The most embarrassing blemish is the favelas–the neglected, violence-ridden, impoverished slum areas in the major cities, inhabited primarily by descendents of slaves the Portuguese imported from Africa, now largely under the control of drug lords. The worst of these ghettos — in terms of poverty, homicides, and drug dealing — are in Rio itself, where as many as 2 million of the city’s 8 million people are crowded into shanty-towns on the hillsides overlooking one of the world’s most beautiful cities. Paradoxically, many of the most “peaceful” favelas are those thoroughly controlled by the drug gangs, who have in some of them created quasi states of their own, providing social services and even dispute resolution processes. Visiting some of these to conduct interviews, my wife, Dr. Vanda Felbab-Brown, and I (under escort of locals trusted by the kingpins) never felt personally threatened by the fact that about every tenth man on the street was carrying his own machine gun. Nor did the men in the town squares openly selling cocaine seem at all bothered by the presence a couple of gringos. The scene we became a part of was a microcosm of the macro socioeconomic situation of Rio in which the larger, relatively more affluent, community tolerates what is going on in the favelas (even the periodic gang wars), as long as the violence and open drug dealing don’t spill over into the glamorous streets and glistening beaches; and the drug lords acquiesce in the quasi “apartheid” of the city, as long as the officials of the city and state don’t try to seriously police the kingpins’ domains. This situation, conceptualized by my wife as a “perverse equilibrium,” is sustained by Brazil’s pervasive pattern of corruption operating at various levels of governance and politics, which is too complex to delineate in this brief sketch.

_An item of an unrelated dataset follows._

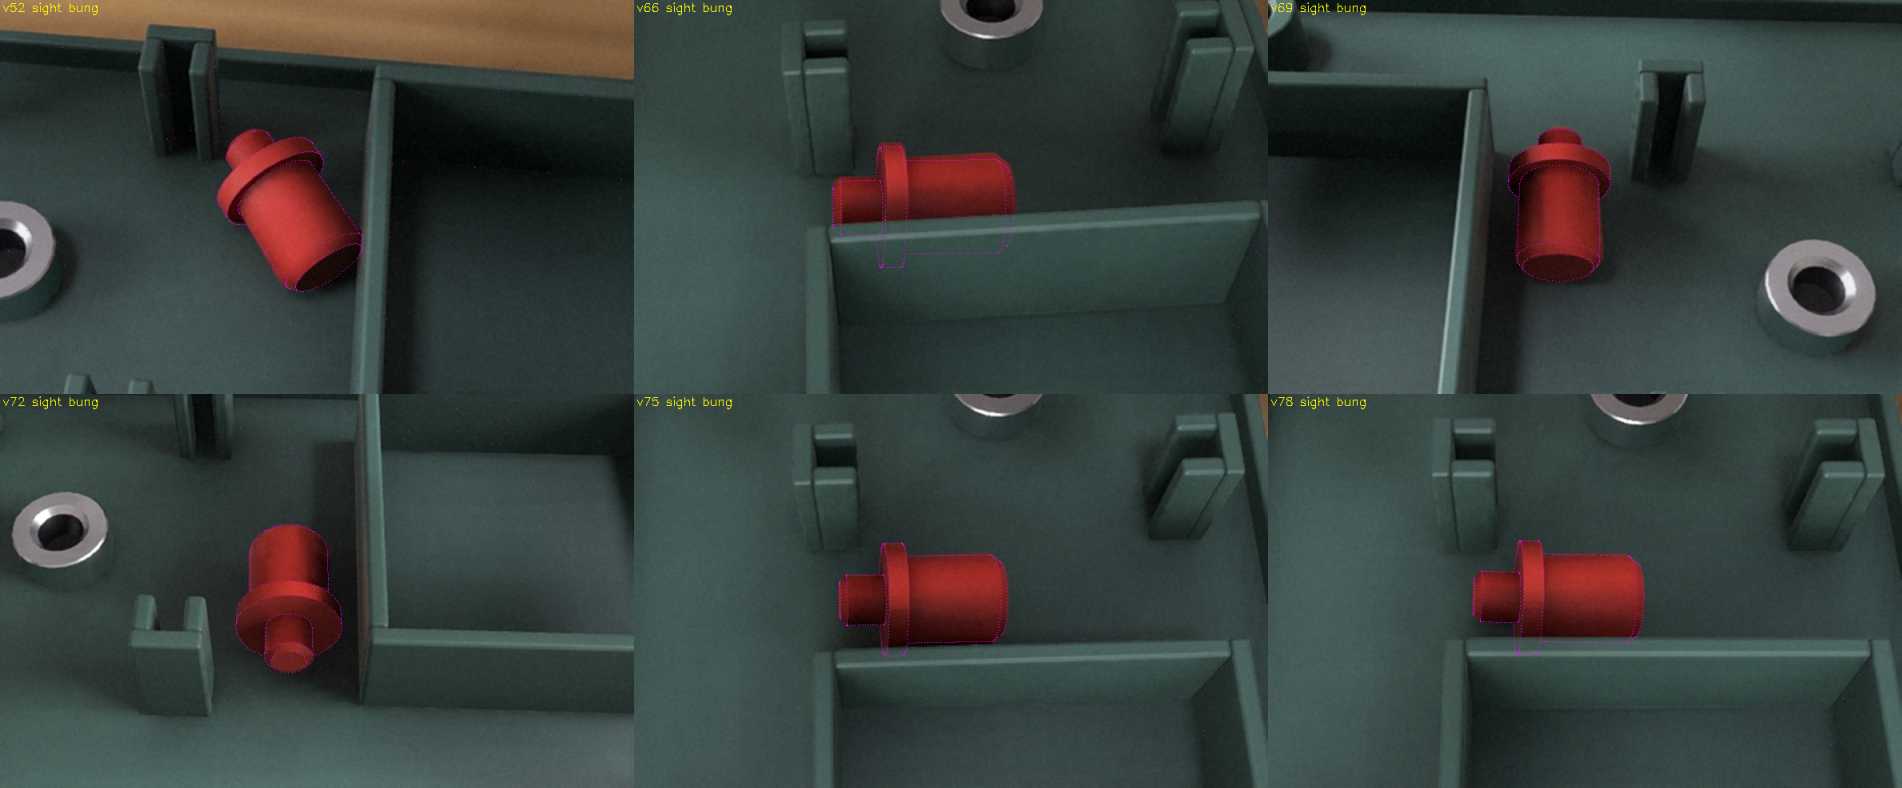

In short, Lula has much to be proud of about his country, as it prepares to show off “big time” during the Olympics and World Cup. And his country has much to admire about its leader, as he cuts a large, if somewhat disturbing, figure on the world stage, hosting and signing commercial deals with Shimon Peres one week and Mahmoud Ahmadinejad the next, offering himself as a mediator in the Israel-Palestinian conflict, putting himself forward as the new leader of the nonaligned countries, championing special concessions for the late-industrializing countries in global efforts to control climate change, and lobbying for a permanent seat for Brazil at the UN Security Council.

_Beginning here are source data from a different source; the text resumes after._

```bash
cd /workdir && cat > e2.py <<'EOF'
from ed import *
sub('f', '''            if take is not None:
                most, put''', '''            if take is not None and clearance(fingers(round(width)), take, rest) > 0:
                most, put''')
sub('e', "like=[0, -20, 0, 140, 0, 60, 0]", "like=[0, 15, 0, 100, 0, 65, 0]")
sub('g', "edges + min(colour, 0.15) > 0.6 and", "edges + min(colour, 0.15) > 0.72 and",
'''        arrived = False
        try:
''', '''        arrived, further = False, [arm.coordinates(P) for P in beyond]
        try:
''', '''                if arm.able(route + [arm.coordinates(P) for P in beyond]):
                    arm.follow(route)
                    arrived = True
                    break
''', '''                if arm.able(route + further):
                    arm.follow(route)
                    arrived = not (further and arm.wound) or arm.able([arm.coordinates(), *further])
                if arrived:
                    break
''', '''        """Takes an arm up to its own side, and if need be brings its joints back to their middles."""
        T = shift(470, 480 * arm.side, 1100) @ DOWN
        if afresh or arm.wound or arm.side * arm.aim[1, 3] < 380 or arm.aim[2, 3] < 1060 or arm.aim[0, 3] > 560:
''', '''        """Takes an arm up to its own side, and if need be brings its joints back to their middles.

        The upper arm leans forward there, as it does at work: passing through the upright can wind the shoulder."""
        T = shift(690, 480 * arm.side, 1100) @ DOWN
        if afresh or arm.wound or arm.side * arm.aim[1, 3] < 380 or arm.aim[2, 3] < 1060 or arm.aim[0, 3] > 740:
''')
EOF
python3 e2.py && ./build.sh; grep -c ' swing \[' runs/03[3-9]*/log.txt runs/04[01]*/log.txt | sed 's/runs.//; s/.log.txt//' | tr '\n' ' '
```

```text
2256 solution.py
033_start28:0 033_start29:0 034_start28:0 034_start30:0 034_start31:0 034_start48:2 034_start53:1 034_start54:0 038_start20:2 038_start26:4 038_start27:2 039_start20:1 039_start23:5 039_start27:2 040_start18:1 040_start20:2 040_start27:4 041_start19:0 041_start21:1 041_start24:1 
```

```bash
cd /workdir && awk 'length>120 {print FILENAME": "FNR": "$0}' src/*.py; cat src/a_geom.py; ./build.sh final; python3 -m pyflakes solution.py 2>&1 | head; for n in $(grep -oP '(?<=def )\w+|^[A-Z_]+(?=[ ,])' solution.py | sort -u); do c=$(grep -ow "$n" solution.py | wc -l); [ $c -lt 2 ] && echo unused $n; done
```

But constitutionally prohibited from running for re-election, Lula has designated a successor, Dilma Rouseff. She lacks her mentor’s charisma (still “what Lula wants Lula gets”), and may not be as successful as he has been in deflecting the domestic and international spotlights away from the blemishes. Yet given Brazil’s increasing sensitivity to its reputation, wanting to be admired as an enlightened modernizing power, this exposure of what is not so good may be all to the good in the long run.